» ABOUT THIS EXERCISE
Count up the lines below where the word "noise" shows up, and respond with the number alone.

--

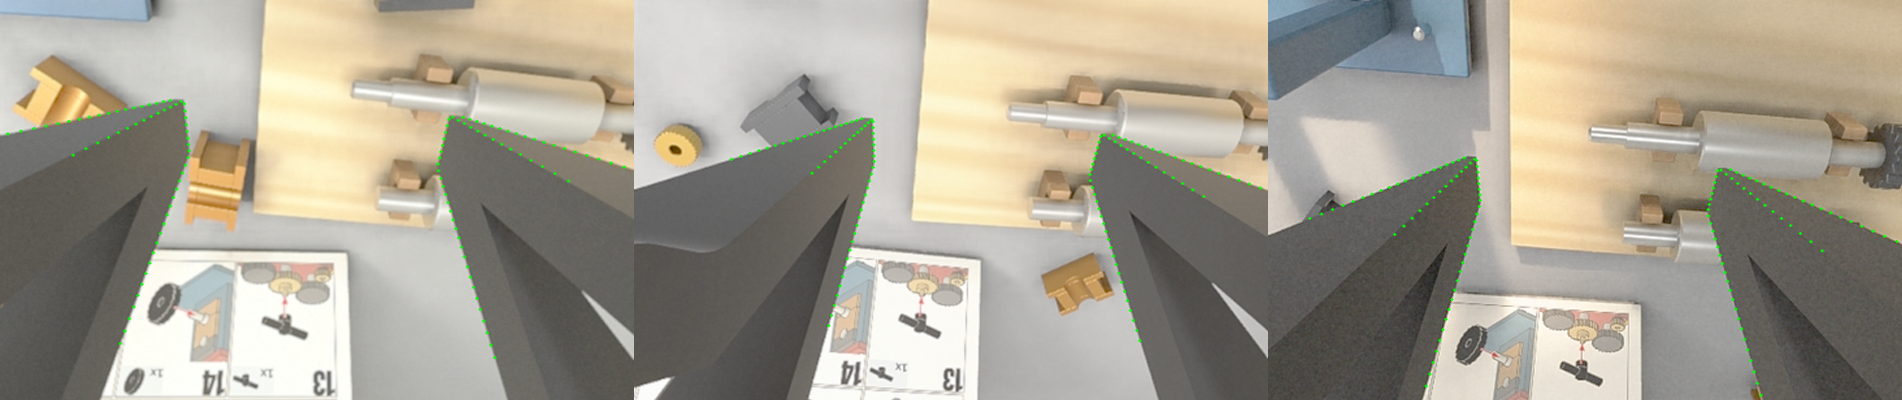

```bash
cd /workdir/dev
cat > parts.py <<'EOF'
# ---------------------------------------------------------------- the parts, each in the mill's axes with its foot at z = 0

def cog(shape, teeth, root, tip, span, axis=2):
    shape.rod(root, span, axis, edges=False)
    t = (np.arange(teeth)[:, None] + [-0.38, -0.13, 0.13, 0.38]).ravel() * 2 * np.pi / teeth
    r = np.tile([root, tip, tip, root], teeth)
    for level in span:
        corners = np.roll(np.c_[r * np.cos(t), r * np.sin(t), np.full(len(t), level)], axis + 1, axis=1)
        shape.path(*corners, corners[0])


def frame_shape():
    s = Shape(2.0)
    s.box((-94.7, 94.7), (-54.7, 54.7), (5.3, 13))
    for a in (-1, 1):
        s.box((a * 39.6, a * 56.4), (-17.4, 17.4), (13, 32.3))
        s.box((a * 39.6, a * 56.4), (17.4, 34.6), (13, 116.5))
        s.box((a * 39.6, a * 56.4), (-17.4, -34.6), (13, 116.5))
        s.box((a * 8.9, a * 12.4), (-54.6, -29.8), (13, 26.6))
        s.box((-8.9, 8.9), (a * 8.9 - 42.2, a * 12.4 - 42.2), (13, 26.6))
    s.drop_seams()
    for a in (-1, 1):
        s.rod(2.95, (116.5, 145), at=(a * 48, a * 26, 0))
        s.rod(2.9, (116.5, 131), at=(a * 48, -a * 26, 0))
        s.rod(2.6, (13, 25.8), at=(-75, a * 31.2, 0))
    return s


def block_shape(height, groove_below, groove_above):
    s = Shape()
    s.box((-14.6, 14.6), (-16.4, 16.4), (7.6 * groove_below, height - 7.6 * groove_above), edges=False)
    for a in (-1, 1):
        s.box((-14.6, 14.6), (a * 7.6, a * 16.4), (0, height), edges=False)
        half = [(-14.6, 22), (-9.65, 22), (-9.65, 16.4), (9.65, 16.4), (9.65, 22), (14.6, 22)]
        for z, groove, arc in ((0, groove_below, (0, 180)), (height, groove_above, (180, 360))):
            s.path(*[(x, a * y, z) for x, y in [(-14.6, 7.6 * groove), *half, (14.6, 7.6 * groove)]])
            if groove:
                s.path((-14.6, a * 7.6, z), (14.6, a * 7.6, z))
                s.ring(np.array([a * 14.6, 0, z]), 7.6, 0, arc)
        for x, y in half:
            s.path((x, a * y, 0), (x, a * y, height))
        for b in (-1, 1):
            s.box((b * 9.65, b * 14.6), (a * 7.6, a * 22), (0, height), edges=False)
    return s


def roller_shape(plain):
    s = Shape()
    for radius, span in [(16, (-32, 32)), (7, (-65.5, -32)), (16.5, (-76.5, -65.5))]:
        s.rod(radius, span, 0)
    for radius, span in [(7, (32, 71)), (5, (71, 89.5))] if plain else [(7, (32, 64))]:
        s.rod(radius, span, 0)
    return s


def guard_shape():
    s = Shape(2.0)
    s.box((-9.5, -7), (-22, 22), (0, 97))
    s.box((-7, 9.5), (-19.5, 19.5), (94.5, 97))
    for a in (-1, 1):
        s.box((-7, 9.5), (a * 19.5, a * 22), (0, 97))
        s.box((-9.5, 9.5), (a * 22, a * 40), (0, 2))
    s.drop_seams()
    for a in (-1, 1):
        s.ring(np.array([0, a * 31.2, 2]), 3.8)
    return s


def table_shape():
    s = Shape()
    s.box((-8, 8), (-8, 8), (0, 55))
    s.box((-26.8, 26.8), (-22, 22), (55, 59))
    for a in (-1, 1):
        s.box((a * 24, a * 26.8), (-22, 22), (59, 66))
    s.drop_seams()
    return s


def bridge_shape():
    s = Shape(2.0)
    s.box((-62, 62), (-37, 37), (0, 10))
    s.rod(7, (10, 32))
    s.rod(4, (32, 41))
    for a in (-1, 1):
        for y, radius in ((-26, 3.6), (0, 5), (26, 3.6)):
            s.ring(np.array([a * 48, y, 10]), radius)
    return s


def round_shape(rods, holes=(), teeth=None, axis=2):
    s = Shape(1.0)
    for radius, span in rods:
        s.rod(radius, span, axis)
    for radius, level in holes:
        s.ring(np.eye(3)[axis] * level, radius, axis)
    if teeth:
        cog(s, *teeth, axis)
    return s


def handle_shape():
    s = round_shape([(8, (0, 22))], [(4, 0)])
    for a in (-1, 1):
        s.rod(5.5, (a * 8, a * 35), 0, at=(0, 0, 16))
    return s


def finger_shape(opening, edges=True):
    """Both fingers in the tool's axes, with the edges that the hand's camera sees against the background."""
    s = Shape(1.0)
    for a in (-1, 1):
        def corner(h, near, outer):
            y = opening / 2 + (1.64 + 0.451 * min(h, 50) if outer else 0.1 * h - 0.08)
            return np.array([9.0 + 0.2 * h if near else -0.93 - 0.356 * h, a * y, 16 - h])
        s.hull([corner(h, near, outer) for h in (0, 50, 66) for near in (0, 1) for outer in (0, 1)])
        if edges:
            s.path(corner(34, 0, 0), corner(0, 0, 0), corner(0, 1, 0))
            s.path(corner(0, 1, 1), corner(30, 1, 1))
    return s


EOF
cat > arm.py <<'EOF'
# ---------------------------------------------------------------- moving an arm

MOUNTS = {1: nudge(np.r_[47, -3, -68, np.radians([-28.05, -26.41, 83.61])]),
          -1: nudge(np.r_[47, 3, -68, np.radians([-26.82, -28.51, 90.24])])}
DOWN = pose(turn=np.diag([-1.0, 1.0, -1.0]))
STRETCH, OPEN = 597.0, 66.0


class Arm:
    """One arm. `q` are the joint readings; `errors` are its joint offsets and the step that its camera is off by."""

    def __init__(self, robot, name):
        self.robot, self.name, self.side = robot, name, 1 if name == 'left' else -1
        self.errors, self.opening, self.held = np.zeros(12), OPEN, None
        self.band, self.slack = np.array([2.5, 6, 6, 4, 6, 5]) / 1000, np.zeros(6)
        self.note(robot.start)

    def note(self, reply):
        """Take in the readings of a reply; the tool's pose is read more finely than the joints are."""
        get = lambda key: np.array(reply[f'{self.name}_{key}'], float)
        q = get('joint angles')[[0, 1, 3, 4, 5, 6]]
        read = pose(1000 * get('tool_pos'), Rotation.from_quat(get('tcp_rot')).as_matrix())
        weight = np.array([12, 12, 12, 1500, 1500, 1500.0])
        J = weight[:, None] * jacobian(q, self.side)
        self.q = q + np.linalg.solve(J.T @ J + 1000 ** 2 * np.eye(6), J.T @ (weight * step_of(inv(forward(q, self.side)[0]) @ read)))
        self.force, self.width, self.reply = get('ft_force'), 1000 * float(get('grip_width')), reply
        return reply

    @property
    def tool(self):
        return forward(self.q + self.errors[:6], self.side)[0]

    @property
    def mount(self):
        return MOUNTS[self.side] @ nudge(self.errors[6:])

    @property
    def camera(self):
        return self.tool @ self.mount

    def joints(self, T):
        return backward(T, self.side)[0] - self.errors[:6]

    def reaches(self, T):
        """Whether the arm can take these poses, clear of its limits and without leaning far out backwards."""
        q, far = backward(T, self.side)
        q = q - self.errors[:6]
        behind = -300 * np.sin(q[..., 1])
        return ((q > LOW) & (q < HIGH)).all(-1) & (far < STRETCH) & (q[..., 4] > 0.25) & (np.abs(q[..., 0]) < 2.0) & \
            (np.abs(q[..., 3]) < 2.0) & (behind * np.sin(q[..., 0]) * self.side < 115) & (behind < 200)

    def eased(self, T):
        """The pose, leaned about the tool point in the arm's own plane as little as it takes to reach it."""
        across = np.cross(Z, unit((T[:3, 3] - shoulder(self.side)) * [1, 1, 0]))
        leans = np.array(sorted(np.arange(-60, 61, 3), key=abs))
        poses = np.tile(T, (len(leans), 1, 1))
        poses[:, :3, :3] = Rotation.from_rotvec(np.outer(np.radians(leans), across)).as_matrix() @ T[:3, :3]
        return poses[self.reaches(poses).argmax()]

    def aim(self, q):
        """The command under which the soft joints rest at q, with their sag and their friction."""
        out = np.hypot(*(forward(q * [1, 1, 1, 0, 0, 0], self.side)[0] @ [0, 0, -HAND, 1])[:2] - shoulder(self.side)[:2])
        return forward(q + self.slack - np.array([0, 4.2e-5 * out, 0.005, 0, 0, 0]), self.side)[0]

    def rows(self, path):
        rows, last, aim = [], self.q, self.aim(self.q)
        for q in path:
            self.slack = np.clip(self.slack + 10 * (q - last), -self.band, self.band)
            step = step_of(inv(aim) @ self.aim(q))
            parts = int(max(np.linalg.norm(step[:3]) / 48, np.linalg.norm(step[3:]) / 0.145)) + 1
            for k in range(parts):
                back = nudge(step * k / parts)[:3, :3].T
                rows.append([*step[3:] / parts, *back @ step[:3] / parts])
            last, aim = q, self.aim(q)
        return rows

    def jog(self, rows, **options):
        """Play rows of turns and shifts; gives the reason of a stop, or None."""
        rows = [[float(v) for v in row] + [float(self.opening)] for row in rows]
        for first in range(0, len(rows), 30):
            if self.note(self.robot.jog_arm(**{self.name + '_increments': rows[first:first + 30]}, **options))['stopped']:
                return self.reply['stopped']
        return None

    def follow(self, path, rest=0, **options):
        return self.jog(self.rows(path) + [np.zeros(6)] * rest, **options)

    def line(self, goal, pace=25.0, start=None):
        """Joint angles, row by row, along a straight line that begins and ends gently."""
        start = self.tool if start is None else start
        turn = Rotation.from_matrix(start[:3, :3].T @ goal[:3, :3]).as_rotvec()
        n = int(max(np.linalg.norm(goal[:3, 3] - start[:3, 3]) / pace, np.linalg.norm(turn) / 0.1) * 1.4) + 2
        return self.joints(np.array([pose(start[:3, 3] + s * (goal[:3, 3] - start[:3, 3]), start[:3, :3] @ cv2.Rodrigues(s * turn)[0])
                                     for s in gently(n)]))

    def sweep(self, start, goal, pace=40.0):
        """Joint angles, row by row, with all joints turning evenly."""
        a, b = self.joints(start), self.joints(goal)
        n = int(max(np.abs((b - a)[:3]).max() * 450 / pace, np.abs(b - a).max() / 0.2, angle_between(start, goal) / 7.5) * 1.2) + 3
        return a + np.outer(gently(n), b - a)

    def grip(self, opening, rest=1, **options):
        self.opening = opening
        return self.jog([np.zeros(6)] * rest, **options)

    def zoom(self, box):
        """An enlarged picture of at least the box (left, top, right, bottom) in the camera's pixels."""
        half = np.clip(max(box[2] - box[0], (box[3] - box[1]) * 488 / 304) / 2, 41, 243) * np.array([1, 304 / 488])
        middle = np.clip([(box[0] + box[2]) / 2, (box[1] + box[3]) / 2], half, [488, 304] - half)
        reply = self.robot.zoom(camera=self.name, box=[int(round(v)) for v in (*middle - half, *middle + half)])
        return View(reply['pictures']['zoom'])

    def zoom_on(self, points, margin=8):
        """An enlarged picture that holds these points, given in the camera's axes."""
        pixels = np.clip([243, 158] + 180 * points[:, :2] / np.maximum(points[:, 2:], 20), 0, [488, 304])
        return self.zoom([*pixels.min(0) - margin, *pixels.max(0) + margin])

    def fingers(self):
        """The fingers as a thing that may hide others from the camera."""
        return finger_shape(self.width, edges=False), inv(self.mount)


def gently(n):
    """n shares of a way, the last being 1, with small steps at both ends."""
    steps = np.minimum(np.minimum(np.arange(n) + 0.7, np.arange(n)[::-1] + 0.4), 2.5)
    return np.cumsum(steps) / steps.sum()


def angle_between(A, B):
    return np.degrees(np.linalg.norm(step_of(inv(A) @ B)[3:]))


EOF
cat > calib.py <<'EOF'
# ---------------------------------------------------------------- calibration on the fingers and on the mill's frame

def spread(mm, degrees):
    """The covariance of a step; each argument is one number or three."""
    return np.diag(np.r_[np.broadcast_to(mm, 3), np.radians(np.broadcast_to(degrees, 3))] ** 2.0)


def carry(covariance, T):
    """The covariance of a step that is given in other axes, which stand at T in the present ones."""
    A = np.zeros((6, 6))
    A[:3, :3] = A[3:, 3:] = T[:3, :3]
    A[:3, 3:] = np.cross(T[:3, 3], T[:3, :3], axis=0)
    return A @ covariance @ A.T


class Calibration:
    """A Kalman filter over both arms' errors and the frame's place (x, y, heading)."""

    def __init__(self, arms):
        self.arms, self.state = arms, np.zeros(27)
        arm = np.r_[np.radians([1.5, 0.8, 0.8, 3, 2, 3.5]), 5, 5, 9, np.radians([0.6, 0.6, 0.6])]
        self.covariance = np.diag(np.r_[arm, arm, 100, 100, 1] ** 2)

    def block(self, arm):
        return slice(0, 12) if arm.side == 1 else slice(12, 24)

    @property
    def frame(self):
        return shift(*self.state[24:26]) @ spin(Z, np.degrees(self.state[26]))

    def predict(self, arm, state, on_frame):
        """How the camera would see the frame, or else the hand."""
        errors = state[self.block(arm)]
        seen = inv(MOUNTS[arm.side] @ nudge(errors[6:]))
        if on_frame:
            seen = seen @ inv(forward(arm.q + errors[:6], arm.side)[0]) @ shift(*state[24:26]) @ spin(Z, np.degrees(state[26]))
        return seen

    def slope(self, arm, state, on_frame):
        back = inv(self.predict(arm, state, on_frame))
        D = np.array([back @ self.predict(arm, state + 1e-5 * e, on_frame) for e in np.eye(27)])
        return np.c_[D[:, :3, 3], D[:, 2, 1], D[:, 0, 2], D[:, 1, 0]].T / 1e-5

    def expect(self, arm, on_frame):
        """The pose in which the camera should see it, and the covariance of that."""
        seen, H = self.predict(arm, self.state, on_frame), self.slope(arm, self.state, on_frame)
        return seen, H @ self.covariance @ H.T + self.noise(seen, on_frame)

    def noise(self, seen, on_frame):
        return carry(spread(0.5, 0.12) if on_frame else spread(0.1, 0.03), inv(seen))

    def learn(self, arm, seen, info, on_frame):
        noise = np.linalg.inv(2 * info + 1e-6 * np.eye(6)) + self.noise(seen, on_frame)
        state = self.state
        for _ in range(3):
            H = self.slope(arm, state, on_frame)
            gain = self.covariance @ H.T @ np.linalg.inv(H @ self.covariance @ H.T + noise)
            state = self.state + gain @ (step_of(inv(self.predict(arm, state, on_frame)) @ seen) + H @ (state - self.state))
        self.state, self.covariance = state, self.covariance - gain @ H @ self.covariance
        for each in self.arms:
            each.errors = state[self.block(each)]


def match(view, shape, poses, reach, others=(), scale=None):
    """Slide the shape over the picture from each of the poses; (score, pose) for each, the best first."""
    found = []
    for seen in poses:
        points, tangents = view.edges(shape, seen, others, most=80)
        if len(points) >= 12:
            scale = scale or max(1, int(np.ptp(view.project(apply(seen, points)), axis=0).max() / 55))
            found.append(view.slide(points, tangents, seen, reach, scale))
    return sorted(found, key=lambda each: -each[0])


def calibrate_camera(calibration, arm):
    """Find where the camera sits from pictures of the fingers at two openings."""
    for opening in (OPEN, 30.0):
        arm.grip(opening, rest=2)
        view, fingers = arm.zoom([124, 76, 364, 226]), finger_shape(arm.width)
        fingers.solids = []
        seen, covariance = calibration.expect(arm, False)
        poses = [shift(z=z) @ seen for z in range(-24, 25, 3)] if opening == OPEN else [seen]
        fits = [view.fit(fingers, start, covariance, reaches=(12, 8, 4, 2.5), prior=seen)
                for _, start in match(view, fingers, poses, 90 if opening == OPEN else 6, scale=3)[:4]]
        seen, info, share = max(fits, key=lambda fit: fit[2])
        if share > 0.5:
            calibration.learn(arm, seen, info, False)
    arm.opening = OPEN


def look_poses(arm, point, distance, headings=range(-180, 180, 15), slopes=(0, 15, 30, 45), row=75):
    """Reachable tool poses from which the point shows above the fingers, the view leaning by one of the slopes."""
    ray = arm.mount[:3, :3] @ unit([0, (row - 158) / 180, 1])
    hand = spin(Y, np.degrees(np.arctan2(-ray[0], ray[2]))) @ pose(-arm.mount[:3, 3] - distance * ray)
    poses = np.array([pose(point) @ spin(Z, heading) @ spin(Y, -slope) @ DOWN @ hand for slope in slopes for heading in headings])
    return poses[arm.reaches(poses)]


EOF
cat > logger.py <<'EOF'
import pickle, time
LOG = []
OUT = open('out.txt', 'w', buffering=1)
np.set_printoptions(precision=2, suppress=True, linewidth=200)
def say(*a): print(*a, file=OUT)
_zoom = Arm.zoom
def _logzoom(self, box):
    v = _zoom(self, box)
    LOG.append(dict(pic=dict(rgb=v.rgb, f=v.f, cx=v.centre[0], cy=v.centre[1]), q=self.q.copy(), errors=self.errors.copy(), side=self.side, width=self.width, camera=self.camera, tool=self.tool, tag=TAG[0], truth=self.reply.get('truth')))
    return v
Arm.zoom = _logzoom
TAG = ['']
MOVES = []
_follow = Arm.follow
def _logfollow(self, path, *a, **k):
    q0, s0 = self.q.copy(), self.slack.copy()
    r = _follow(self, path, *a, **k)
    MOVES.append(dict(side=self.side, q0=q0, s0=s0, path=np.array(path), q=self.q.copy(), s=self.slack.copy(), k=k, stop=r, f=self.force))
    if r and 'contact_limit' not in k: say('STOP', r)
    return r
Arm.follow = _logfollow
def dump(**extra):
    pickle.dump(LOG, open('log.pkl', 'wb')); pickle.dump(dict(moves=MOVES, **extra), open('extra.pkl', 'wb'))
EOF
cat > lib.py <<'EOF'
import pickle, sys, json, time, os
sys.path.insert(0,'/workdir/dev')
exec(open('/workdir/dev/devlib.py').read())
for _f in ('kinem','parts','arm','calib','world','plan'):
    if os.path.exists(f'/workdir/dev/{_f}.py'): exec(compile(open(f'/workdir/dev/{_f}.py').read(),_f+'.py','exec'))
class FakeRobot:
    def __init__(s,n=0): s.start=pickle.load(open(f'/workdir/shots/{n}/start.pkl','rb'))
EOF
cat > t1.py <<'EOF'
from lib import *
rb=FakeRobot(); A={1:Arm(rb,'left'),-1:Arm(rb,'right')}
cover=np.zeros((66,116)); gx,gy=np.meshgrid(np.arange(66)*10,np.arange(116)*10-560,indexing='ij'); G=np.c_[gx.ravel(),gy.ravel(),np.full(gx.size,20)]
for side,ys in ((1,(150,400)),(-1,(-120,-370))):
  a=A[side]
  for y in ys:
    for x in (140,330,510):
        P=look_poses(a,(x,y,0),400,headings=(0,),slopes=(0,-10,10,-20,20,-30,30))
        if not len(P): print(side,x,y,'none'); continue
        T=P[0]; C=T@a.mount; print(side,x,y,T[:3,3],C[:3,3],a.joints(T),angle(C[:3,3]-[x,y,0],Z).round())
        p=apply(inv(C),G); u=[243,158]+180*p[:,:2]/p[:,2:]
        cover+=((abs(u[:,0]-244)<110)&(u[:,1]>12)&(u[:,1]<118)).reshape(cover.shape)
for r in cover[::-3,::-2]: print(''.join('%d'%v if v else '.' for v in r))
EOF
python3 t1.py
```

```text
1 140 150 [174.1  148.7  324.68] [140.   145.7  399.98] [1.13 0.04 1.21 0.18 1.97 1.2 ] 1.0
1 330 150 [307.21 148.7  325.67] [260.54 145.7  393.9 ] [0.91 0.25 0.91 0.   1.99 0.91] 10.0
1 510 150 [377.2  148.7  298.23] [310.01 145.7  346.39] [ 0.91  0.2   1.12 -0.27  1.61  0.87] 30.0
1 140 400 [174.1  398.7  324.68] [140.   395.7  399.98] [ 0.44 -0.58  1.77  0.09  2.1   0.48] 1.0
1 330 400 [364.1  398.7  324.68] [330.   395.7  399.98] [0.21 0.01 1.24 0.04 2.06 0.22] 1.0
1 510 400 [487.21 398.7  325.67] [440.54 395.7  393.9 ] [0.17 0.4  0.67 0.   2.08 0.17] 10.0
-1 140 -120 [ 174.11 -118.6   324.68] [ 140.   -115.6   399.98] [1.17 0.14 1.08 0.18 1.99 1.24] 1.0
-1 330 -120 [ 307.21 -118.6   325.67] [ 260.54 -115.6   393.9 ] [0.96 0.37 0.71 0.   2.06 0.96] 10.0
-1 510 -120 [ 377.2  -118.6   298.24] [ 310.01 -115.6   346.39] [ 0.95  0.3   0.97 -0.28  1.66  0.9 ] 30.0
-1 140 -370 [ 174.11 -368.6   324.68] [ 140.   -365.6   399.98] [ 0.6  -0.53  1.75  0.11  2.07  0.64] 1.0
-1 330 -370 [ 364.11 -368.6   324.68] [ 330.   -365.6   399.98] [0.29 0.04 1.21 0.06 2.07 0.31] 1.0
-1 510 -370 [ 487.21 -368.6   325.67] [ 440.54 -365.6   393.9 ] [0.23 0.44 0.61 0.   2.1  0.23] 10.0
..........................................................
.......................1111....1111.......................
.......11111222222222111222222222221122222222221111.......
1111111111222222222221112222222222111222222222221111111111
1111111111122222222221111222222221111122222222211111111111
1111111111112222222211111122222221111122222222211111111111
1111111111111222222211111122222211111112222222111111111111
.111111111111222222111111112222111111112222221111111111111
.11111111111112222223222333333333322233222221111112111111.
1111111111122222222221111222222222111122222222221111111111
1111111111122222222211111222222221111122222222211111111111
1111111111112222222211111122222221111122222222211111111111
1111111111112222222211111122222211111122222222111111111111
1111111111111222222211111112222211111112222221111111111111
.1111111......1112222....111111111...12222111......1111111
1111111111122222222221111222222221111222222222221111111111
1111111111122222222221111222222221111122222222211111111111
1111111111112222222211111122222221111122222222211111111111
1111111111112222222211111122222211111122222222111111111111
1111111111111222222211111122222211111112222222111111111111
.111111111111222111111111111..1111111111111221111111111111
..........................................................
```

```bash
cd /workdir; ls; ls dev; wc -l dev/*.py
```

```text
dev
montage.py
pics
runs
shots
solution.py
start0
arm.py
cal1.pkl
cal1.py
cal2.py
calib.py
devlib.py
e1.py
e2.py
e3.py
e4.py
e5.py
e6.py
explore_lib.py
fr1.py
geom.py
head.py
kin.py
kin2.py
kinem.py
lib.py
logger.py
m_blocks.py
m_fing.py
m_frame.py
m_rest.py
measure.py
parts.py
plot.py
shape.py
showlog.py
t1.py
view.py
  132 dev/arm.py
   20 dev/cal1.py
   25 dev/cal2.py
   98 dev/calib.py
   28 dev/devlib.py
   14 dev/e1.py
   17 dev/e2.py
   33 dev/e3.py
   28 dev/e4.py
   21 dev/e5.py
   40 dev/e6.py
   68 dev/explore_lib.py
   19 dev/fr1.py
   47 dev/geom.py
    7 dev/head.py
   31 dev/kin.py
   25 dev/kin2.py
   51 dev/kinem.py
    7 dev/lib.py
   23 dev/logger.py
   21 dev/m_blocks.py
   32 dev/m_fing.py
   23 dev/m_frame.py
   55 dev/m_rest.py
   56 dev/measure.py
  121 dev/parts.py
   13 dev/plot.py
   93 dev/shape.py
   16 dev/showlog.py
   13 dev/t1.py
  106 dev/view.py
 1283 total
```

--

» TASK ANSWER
4